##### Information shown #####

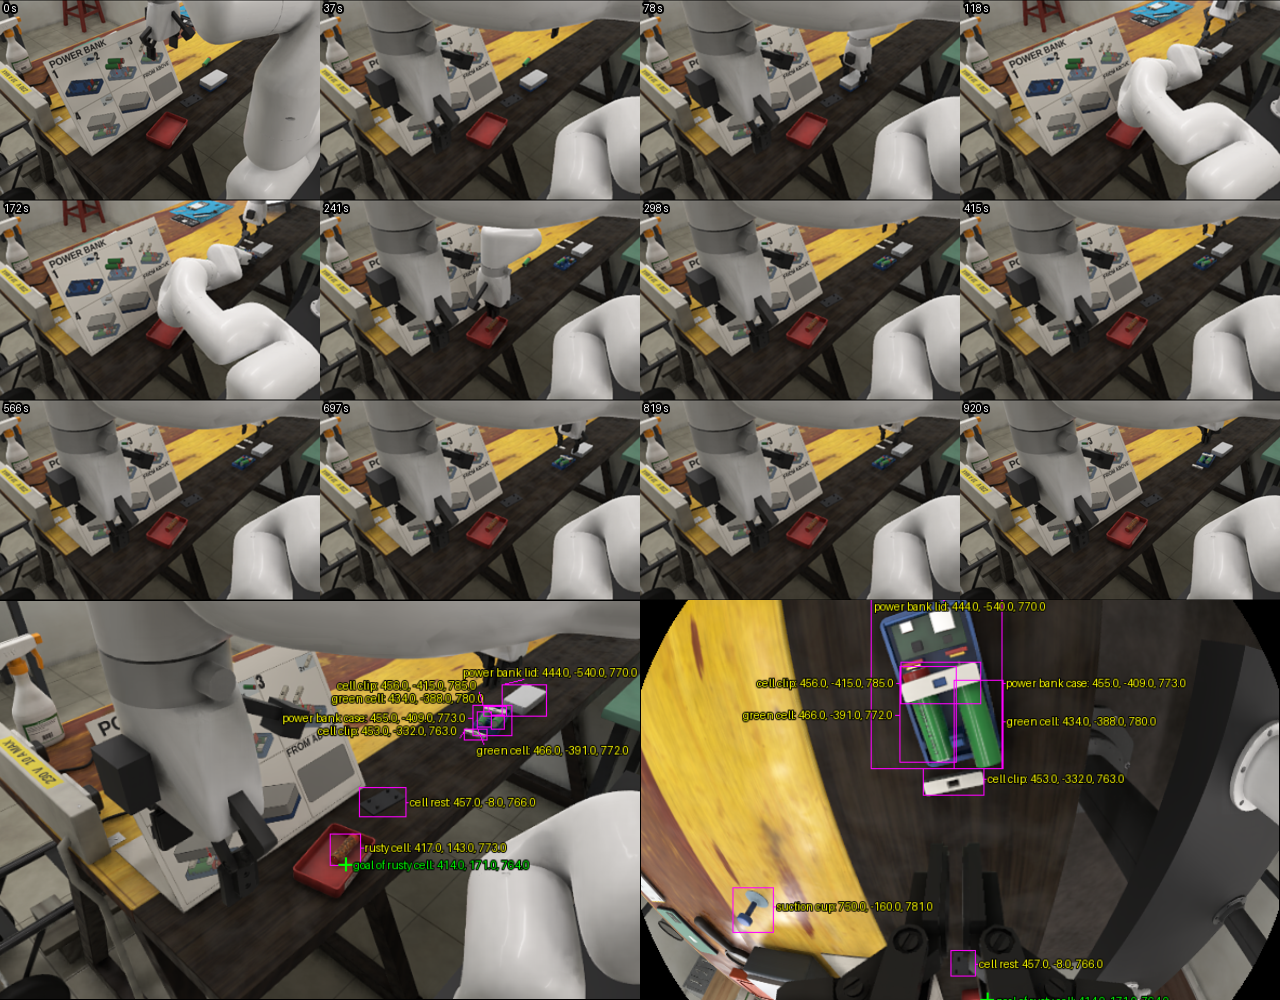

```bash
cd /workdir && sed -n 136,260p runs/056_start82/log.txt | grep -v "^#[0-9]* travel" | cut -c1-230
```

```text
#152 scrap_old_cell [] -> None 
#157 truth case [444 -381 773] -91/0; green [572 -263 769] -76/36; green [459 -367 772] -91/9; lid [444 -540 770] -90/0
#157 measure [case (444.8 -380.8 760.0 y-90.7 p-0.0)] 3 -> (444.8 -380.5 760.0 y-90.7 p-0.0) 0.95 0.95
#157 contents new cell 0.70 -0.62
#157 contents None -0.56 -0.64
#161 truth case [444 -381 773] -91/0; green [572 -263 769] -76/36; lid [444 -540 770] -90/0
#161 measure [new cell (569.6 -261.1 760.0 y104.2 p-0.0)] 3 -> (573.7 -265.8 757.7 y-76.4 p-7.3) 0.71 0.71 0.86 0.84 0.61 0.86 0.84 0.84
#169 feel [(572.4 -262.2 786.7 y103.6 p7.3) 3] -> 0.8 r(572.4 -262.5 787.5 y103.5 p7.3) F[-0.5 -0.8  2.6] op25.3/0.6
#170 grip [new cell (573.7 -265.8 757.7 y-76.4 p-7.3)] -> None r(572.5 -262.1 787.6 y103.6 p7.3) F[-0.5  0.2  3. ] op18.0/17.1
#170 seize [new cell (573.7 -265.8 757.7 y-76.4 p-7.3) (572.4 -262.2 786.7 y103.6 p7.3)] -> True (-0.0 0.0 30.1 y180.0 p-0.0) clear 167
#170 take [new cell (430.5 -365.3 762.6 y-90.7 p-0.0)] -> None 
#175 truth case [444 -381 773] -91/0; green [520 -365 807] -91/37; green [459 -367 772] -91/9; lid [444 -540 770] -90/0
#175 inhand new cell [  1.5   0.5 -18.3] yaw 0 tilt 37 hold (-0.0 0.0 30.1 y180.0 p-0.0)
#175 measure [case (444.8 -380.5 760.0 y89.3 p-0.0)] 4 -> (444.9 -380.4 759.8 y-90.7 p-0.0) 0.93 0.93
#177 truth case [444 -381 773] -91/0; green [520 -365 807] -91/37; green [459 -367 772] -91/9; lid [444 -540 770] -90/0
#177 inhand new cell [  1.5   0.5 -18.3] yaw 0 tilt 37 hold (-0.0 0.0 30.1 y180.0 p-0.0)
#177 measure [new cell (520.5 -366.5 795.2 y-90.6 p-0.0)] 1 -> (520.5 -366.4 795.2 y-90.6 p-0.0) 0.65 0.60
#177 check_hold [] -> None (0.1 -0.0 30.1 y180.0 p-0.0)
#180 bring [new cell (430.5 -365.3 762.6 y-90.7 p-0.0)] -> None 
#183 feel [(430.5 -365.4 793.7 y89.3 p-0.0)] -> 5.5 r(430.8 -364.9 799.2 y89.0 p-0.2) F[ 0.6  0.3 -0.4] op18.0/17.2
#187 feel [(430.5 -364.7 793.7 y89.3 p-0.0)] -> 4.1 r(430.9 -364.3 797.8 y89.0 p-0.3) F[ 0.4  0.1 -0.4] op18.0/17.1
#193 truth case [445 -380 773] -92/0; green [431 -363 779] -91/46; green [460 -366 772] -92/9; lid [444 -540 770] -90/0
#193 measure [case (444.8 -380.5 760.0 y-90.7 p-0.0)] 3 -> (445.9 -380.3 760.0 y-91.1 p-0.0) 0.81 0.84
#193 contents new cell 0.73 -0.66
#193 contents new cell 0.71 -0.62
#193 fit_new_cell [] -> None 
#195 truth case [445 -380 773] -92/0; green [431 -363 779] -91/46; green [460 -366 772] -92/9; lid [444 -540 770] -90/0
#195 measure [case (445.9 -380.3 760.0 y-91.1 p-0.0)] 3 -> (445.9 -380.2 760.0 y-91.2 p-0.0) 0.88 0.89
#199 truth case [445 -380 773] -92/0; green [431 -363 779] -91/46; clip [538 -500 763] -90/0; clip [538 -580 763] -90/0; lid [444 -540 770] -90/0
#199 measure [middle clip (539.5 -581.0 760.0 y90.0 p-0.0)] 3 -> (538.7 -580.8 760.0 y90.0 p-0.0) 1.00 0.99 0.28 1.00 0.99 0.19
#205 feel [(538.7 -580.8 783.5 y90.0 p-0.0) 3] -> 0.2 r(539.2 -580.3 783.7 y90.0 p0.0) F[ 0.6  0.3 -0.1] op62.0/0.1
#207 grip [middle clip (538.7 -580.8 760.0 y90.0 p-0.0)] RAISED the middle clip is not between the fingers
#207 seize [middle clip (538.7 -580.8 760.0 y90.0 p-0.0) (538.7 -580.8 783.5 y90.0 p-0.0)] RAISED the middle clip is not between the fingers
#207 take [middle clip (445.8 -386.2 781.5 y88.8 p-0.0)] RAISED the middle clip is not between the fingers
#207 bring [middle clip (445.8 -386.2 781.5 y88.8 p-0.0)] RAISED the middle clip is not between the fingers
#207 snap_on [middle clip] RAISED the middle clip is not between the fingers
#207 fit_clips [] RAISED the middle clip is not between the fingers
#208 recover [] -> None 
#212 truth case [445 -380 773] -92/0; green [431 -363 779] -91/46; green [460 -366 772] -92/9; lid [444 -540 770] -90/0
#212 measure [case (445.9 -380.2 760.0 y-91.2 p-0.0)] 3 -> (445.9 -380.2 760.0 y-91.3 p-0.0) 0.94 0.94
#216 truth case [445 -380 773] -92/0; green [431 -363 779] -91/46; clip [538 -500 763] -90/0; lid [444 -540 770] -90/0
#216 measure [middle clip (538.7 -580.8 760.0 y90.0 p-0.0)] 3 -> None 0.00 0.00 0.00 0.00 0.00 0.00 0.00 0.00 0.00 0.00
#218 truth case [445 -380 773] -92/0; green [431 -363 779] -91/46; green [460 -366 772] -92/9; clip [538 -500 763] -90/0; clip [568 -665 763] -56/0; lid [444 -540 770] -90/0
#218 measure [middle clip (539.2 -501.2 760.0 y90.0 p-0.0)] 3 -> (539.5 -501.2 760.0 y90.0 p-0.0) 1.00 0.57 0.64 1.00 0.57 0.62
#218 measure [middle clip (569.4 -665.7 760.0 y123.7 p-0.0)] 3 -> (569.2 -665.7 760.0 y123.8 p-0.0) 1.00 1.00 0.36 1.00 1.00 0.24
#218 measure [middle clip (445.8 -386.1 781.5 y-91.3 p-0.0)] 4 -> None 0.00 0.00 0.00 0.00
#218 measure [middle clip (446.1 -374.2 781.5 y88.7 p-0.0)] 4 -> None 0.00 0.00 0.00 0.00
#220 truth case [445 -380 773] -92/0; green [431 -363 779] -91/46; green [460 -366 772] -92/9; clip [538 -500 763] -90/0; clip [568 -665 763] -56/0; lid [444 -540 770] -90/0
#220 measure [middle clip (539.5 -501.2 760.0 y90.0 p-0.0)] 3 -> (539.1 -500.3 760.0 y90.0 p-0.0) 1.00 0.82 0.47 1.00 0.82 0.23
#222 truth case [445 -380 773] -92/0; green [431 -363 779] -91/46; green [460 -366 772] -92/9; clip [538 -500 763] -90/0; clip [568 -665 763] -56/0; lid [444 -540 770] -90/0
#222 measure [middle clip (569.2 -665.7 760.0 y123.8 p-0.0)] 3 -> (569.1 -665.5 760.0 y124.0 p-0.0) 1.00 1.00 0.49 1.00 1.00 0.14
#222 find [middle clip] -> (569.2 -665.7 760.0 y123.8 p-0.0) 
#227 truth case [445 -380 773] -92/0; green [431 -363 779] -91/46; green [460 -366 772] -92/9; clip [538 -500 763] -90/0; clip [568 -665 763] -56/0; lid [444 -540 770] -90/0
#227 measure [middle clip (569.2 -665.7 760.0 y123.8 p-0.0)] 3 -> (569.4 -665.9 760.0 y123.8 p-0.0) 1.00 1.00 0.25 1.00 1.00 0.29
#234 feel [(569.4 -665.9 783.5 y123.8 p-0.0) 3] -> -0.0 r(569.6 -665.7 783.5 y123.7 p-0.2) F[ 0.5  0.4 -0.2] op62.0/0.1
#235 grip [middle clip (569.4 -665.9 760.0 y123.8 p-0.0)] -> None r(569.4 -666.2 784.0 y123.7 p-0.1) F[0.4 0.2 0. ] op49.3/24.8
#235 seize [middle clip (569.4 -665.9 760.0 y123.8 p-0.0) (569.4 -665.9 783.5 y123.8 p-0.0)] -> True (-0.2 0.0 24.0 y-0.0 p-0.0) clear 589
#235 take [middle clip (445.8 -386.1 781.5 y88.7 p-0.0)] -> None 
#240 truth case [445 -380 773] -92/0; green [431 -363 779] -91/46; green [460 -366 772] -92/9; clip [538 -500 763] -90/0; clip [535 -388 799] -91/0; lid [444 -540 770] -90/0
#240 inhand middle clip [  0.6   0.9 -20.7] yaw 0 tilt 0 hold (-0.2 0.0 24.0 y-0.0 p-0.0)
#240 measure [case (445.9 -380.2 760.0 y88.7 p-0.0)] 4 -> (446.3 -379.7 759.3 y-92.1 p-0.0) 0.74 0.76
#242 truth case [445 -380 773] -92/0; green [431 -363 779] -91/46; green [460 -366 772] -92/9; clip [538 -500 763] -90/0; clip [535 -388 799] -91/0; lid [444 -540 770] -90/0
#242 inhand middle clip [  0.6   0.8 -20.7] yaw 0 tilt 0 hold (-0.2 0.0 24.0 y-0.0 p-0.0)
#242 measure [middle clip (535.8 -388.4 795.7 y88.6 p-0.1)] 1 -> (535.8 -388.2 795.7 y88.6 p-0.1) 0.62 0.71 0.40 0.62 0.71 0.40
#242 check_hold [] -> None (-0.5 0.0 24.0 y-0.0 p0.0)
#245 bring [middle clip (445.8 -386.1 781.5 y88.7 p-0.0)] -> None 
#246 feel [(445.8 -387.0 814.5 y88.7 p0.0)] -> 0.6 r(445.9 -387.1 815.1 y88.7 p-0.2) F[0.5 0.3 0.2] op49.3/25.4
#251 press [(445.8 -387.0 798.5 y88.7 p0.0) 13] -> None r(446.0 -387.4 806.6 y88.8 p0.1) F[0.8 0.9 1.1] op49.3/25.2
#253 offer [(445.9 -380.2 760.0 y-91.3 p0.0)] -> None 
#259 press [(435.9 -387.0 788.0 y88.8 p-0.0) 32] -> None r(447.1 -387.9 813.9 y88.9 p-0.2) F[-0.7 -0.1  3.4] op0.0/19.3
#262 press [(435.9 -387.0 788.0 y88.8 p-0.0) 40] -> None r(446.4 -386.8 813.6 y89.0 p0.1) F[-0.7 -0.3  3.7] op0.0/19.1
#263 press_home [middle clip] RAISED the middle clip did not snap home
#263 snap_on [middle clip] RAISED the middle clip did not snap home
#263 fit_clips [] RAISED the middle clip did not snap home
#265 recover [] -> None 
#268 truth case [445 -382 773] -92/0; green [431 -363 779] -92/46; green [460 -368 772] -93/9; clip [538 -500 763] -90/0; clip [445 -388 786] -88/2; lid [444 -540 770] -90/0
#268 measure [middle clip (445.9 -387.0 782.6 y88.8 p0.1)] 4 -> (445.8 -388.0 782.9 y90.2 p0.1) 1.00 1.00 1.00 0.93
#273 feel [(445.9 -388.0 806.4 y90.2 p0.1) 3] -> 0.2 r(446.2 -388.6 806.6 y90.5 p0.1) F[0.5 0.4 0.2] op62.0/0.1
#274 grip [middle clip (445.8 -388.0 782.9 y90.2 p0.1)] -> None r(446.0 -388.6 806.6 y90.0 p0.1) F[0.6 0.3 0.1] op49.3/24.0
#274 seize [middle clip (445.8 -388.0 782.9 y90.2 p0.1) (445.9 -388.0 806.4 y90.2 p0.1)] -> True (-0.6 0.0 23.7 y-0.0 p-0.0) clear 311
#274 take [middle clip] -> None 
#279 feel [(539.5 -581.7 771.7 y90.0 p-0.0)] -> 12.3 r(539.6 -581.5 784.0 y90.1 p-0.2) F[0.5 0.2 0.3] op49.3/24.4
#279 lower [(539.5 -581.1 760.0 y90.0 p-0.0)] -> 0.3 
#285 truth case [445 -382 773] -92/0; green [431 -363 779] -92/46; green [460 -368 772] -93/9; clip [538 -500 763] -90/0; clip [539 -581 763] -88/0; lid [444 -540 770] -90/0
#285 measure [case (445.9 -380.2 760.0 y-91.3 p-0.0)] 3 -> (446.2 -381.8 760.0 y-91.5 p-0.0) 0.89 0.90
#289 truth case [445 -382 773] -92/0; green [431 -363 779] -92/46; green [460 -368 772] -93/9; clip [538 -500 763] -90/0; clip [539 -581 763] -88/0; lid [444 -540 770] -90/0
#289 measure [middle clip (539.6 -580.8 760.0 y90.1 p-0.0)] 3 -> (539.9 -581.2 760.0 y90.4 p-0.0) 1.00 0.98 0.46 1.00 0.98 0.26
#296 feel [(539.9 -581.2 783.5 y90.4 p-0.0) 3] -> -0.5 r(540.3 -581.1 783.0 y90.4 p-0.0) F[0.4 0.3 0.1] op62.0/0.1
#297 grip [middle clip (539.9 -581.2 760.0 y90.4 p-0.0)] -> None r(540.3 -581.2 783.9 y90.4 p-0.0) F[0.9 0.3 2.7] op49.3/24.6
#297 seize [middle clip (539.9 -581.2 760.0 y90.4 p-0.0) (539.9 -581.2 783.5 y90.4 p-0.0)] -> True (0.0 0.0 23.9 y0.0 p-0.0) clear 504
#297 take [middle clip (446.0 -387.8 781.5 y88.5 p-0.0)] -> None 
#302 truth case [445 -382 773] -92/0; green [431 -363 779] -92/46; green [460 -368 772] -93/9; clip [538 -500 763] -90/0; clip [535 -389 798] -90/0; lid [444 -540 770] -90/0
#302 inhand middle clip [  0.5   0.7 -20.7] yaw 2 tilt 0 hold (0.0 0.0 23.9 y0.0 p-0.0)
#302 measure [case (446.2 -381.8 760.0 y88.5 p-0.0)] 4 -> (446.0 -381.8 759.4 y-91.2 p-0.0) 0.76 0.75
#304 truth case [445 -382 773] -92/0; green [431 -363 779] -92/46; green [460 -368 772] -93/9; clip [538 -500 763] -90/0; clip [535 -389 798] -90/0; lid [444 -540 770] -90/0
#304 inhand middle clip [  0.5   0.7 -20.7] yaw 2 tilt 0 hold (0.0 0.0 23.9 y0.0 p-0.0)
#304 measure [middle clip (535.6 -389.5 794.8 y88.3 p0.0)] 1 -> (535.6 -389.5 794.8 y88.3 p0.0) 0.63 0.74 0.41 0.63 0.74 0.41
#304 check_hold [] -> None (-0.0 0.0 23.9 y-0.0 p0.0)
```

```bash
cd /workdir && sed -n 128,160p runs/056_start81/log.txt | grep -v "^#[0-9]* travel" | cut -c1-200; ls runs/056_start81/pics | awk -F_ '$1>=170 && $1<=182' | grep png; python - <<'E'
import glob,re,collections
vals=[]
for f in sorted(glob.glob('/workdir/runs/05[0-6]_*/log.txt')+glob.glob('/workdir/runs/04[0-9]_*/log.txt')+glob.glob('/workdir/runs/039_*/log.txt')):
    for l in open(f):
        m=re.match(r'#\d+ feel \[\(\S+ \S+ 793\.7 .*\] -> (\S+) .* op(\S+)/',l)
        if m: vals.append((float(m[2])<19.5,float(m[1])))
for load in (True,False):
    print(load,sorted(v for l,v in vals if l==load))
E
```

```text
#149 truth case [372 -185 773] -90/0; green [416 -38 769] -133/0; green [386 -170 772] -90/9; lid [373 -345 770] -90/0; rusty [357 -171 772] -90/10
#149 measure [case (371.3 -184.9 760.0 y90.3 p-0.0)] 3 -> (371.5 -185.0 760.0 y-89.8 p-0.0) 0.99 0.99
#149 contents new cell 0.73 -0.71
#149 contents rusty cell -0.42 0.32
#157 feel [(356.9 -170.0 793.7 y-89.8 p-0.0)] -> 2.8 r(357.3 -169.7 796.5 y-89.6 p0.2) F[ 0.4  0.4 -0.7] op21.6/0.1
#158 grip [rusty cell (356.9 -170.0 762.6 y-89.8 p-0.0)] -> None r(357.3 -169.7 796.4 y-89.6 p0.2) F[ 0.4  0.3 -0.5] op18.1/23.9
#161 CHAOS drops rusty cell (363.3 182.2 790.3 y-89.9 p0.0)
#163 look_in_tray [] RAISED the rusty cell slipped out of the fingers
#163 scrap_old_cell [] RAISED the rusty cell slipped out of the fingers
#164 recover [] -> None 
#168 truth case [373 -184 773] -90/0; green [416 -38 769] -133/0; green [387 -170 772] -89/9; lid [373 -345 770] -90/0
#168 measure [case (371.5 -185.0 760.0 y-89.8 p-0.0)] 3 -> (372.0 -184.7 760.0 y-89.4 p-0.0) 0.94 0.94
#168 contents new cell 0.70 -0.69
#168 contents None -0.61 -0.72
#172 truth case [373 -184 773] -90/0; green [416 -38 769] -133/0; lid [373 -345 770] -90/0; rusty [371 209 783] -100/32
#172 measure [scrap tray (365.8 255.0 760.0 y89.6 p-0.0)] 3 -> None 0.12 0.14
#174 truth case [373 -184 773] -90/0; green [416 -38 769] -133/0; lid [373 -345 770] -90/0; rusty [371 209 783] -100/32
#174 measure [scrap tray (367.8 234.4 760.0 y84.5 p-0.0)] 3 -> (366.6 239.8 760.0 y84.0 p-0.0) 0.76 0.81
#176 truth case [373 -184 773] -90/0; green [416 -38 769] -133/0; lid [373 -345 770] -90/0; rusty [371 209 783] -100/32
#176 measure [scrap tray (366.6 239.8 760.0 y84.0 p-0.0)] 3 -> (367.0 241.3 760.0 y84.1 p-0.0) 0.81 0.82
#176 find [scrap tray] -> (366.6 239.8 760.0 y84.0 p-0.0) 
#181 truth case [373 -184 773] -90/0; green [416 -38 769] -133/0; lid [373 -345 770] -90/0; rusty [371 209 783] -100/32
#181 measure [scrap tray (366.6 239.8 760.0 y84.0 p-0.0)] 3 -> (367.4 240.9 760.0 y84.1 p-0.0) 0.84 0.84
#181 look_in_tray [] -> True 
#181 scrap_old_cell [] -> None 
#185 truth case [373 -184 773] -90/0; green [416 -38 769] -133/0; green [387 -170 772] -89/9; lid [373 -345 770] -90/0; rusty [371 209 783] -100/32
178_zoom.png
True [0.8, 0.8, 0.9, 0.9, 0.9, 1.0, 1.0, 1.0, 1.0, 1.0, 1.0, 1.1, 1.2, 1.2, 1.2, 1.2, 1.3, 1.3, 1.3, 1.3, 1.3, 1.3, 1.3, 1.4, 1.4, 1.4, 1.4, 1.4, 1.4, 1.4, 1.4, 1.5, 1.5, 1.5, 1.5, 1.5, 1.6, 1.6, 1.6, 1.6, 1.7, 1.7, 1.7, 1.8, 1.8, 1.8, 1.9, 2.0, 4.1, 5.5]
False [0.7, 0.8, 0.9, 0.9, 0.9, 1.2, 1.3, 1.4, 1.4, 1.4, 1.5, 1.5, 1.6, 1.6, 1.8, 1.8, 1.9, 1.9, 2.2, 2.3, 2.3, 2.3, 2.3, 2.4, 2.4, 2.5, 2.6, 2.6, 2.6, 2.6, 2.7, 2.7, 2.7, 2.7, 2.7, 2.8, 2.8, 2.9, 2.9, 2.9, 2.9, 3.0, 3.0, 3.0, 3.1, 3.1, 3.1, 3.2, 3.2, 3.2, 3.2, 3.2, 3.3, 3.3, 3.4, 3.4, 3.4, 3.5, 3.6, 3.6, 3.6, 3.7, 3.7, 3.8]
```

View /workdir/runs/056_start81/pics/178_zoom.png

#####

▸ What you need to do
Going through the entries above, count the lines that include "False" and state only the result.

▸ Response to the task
2